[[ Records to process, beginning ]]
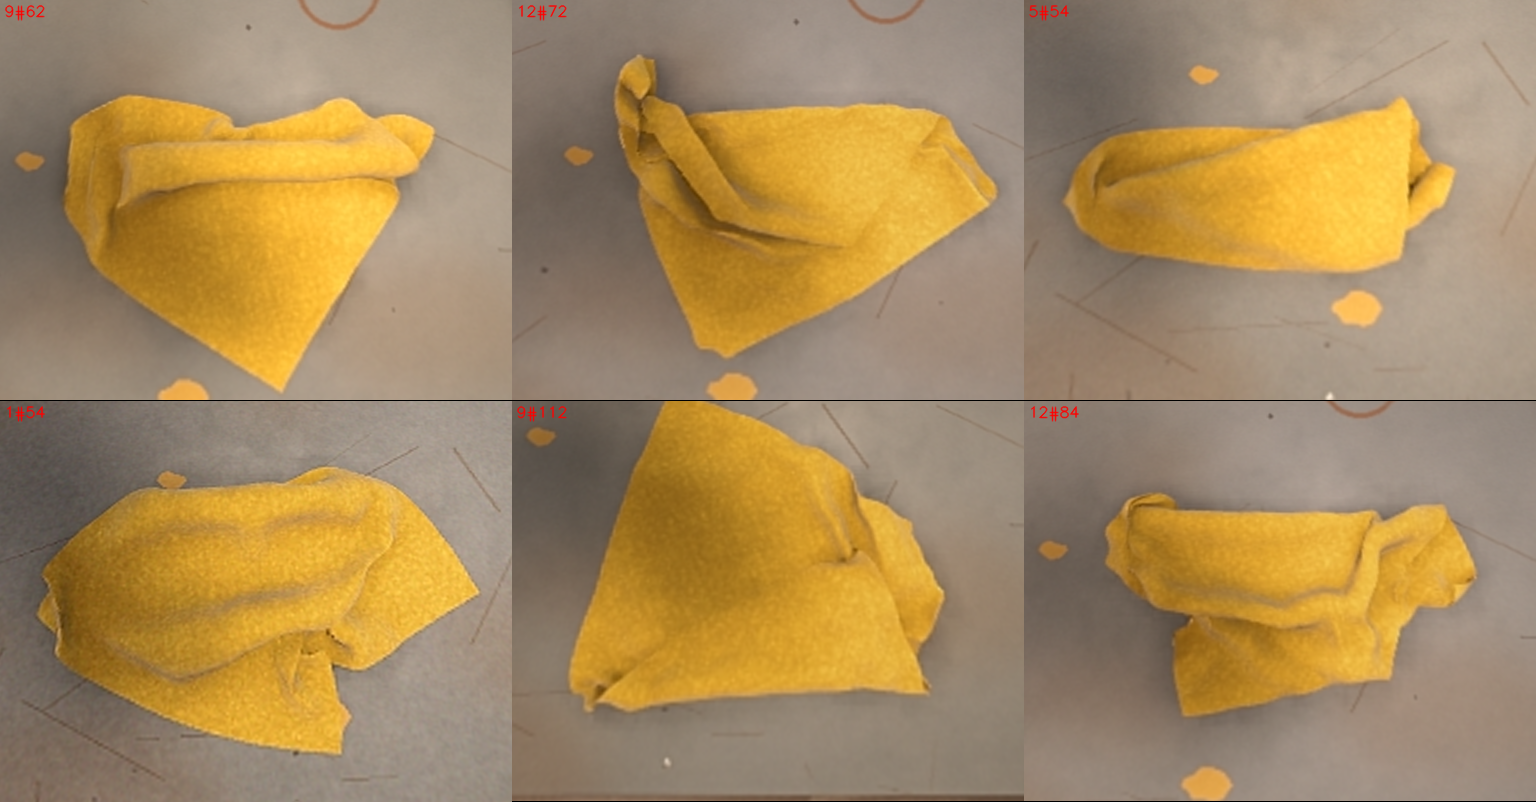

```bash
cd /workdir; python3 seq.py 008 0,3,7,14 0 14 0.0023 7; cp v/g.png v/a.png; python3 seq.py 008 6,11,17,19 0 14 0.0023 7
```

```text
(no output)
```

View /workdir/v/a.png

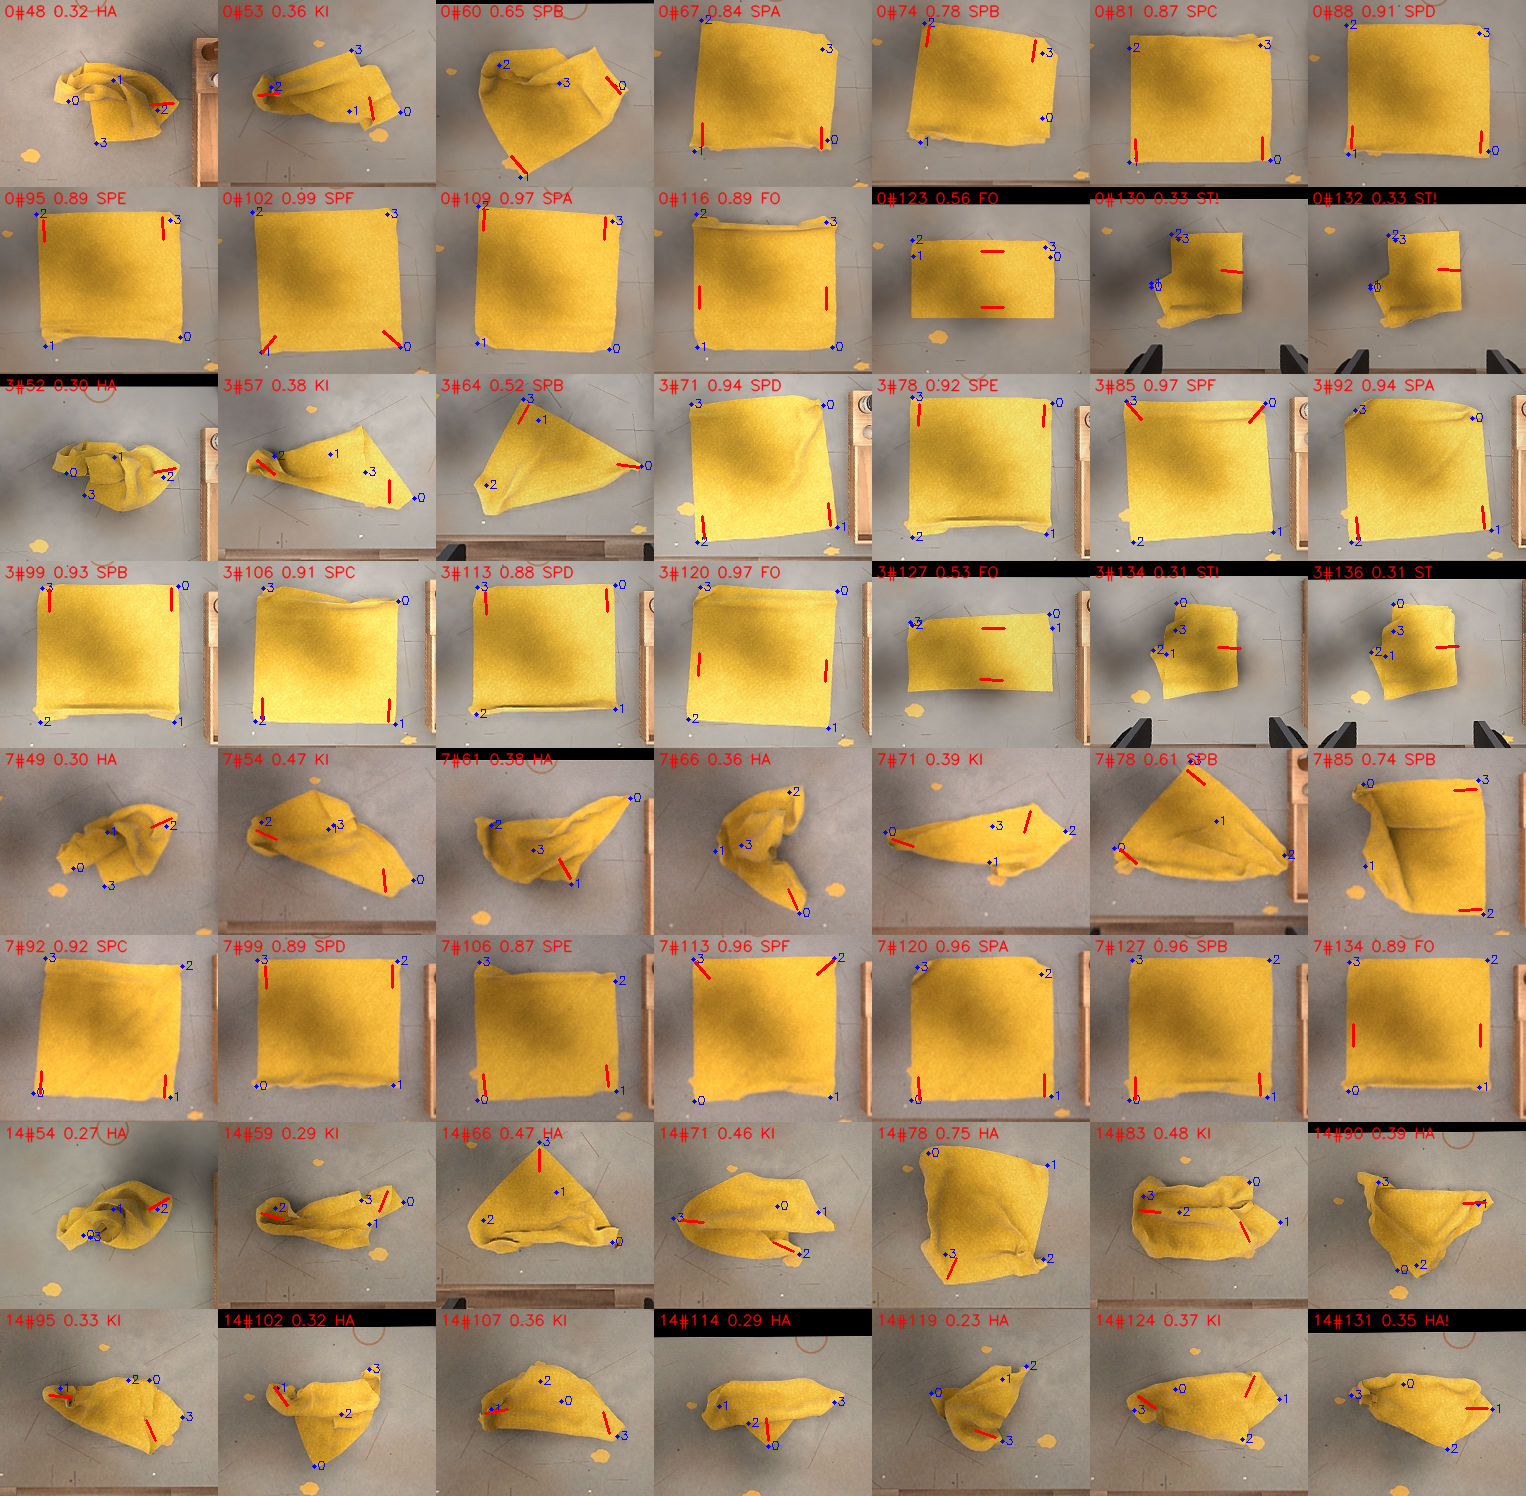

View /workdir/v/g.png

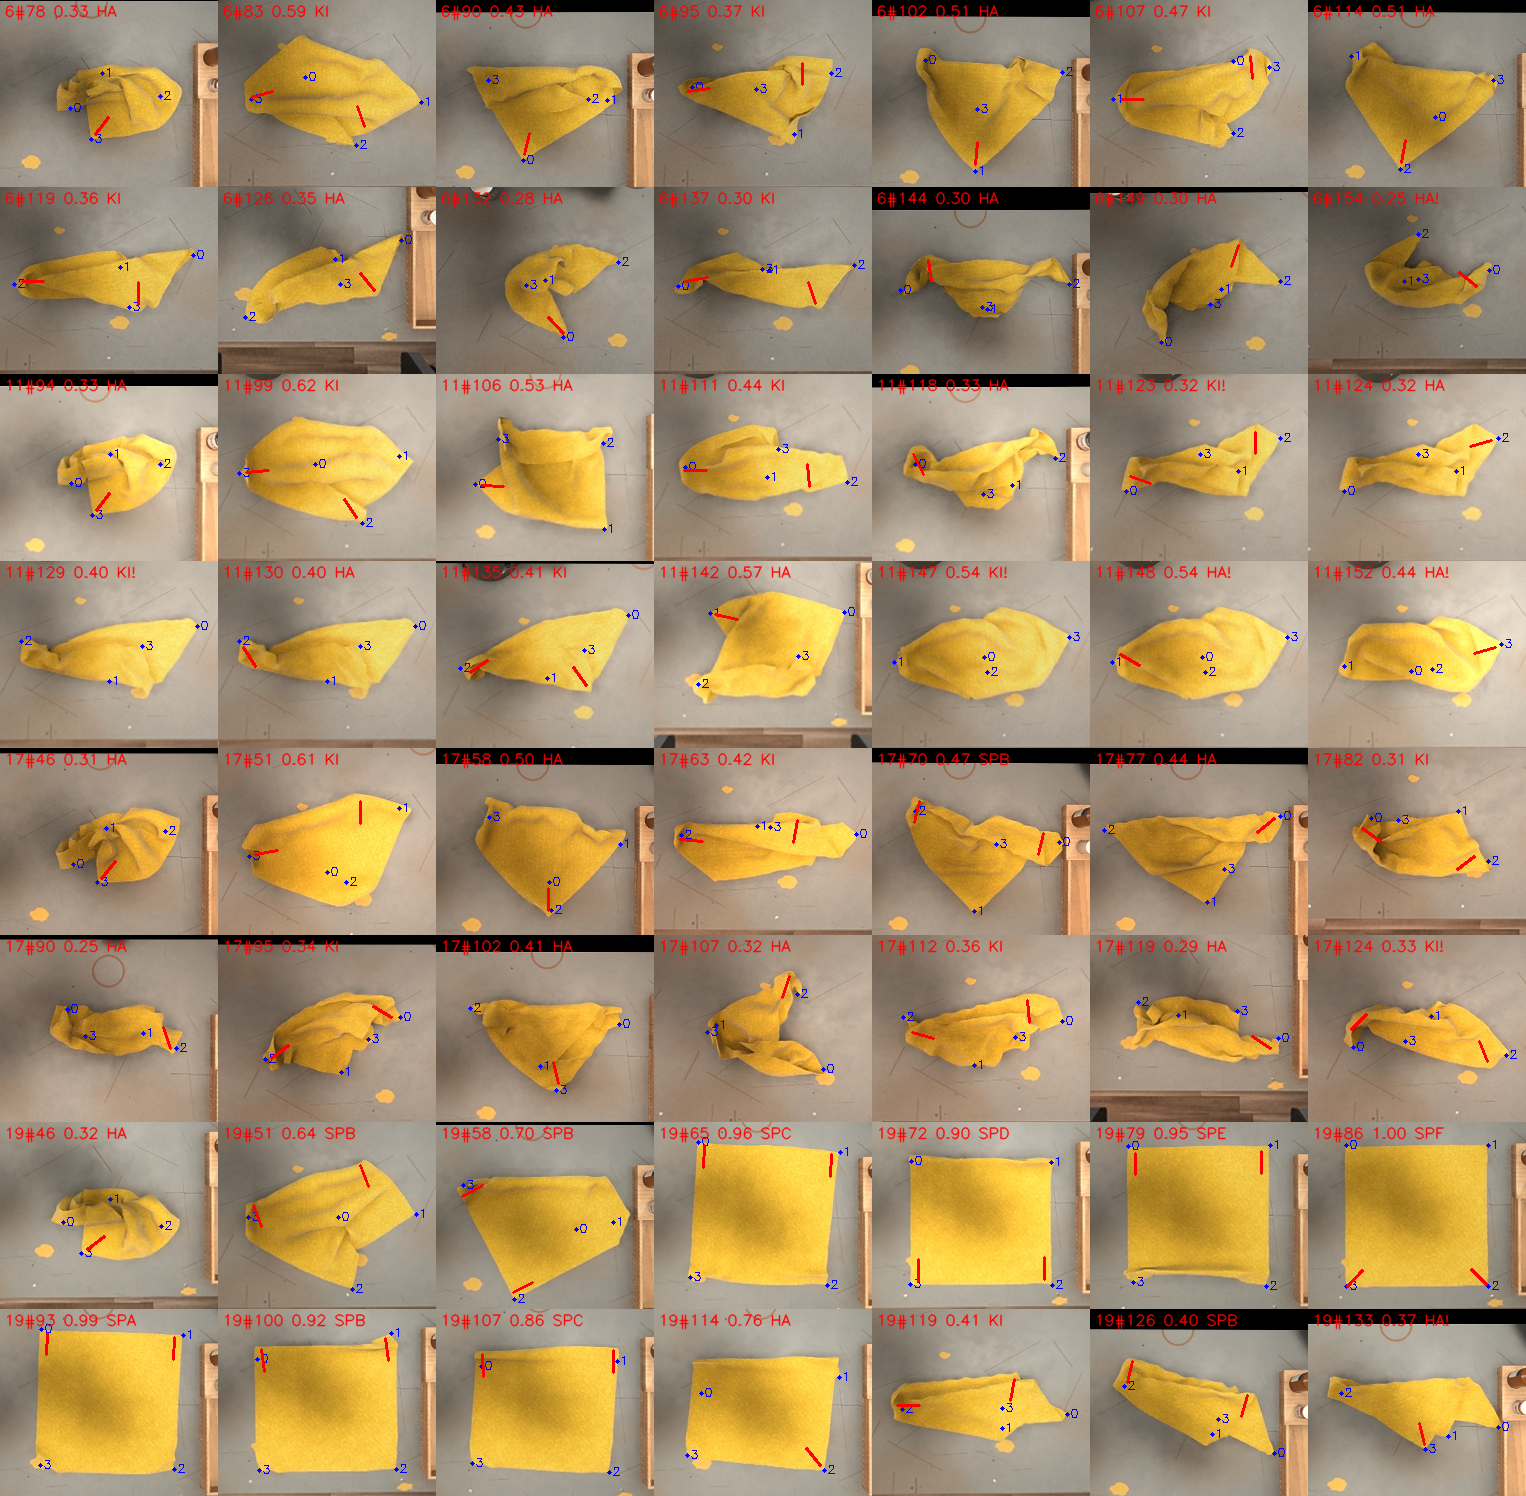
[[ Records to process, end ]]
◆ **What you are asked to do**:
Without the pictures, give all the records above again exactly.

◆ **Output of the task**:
```bash
cd /workdir; python3 seq.py 008 0,3,7,14 0 14 0.0023 7; cp v/g.png v/a.png; python3 seq.py 008 6,11,17,19 0 14 0.0023 7
```

```text
(no output)
```

View /workdir/v/a.png


View /workdir/v/g.png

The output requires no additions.